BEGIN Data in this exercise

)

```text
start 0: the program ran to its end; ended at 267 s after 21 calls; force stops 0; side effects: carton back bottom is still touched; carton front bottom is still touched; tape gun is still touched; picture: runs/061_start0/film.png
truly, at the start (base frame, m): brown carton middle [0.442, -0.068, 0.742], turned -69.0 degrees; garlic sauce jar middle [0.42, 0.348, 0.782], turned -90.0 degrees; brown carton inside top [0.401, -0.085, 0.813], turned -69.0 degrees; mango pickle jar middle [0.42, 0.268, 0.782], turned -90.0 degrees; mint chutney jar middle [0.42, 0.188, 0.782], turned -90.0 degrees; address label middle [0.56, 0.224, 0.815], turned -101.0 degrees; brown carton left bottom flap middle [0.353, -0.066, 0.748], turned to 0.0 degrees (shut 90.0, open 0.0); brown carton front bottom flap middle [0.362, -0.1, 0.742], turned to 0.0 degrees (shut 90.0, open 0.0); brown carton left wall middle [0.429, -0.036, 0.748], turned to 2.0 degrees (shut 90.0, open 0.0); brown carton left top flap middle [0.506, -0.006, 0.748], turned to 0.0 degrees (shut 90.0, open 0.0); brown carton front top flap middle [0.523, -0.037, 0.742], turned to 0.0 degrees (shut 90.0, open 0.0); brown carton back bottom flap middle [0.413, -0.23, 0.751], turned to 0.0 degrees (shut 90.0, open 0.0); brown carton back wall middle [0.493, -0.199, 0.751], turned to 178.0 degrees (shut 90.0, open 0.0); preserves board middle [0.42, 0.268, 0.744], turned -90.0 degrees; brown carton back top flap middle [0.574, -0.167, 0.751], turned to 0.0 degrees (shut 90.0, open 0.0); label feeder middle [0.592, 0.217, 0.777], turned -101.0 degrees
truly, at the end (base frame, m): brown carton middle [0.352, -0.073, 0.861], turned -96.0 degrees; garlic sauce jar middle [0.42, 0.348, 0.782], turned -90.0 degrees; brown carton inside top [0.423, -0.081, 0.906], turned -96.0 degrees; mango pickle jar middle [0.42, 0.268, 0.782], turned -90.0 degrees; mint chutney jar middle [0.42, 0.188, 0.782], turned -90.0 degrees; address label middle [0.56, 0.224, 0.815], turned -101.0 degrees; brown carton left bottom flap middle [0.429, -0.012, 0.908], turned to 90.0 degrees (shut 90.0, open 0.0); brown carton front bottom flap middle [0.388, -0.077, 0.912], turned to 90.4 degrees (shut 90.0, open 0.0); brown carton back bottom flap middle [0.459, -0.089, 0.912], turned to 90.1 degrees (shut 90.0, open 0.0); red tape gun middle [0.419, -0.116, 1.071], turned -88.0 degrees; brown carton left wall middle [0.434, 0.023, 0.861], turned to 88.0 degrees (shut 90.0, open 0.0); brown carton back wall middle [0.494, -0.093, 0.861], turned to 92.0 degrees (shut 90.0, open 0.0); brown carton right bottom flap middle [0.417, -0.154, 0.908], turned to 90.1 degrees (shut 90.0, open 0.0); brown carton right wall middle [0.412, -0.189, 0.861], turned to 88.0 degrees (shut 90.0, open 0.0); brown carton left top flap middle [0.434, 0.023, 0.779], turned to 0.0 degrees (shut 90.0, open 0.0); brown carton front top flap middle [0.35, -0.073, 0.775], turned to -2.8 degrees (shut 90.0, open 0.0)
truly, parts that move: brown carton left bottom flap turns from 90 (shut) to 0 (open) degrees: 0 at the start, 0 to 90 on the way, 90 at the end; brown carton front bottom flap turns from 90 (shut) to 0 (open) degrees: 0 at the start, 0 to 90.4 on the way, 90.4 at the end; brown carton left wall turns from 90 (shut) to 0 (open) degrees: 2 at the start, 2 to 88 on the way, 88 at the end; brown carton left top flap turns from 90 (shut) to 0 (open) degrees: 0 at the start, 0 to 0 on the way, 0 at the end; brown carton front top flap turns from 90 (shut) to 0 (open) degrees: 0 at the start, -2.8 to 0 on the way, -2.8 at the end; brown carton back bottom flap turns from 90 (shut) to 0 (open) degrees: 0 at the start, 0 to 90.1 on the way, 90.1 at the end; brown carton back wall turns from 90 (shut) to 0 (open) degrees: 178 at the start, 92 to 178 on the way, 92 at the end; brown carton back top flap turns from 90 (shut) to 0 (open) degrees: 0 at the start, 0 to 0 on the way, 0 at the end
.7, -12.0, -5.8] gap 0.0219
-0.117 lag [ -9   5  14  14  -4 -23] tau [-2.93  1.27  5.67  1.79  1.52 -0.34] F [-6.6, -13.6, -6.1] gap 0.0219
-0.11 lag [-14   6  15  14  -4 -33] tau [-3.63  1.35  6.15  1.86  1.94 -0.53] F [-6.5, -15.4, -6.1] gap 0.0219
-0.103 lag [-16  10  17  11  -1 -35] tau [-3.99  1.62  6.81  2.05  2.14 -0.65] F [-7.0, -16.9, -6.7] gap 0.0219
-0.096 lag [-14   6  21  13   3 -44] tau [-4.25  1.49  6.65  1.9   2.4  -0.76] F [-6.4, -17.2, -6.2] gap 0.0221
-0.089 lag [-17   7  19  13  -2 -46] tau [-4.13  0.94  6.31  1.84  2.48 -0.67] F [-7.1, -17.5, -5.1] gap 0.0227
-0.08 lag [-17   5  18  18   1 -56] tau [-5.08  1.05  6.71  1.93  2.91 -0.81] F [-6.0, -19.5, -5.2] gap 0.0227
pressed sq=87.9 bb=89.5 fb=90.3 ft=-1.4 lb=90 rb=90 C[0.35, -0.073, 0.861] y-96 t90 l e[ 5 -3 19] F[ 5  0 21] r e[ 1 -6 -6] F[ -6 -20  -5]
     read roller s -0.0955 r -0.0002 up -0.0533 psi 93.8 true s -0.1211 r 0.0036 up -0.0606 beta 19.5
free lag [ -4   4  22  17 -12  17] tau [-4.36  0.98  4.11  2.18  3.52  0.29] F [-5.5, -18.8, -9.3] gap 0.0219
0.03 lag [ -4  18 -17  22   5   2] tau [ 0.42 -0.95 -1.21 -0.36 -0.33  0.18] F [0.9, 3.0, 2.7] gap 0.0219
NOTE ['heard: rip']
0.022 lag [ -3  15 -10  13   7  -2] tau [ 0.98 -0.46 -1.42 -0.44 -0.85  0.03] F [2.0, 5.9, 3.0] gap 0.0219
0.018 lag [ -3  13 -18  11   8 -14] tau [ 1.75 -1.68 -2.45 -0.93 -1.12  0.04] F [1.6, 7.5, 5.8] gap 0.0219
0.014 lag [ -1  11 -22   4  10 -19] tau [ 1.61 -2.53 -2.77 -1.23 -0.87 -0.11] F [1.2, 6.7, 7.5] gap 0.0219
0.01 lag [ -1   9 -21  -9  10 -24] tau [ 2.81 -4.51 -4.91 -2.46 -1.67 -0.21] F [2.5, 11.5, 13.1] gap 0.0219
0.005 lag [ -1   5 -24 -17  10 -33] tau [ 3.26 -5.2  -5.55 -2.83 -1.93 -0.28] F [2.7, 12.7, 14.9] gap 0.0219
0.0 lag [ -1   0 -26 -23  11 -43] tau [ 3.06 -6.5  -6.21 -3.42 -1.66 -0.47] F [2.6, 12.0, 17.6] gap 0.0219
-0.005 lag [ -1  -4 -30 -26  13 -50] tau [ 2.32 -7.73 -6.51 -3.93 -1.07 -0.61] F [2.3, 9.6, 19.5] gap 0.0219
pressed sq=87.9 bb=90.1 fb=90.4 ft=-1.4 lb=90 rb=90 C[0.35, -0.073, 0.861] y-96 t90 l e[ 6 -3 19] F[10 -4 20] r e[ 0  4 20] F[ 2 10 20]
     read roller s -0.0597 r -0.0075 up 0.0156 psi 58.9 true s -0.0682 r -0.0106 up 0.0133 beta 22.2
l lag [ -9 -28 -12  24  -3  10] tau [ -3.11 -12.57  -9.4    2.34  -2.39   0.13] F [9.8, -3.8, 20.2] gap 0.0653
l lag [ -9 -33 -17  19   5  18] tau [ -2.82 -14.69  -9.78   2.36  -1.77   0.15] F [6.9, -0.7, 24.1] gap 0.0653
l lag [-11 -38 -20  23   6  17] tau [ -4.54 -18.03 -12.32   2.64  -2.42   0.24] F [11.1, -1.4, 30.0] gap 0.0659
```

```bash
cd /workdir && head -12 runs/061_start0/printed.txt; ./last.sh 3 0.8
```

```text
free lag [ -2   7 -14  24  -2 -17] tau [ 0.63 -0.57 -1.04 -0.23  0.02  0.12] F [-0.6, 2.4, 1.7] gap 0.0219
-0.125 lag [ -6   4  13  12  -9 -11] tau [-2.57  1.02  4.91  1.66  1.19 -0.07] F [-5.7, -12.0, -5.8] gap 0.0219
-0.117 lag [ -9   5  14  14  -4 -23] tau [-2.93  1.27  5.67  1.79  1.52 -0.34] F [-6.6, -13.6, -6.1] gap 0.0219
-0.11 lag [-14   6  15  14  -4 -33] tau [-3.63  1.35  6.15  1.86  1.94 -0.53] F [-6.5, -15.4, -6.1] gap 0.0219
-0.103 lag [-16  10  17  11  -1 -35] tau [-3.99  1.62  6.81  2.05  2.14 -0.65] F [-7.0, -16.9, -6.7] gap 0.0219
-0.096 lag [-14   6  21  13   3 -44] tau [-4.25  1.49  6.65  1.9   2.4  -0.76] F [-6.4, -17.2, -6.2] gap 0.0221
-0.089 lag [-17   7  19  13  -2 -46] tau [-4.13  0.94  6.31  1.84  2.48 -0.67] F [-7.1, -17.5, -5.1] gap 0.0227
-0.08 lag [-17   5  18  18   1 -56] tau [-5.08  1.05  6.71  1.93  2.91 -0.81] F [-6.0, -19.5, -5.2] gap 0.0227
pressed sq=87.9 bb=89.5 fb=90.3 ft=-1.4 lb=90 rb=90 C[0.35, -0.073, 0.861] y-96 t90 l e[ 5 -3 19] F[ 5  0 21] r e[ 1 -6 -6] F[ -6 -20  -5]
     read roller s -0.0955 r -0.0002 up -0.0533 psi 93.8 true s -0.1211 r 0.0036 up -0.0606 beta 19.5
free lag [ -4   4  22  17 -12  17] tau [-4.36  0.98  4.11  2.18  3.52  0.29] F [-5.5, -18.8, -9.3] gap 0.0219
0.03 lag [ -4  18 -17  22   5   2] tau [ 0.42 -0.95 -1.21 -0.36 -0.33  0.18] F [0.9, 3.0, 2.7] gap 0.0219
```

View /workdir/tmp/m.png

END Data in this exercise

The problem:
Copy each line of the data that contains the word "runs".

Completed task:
start 0: the program ran to its end; ended at 267 s after 21 calls; force stops 0; side effects: carton back bottom is still touched; carton front bottom is still touched; tape gun is still touched; picture: runs/061_start0/film.png
cd /workdir && head -12 runs/061_start0/printed.txt; ./last.sh 3 0.8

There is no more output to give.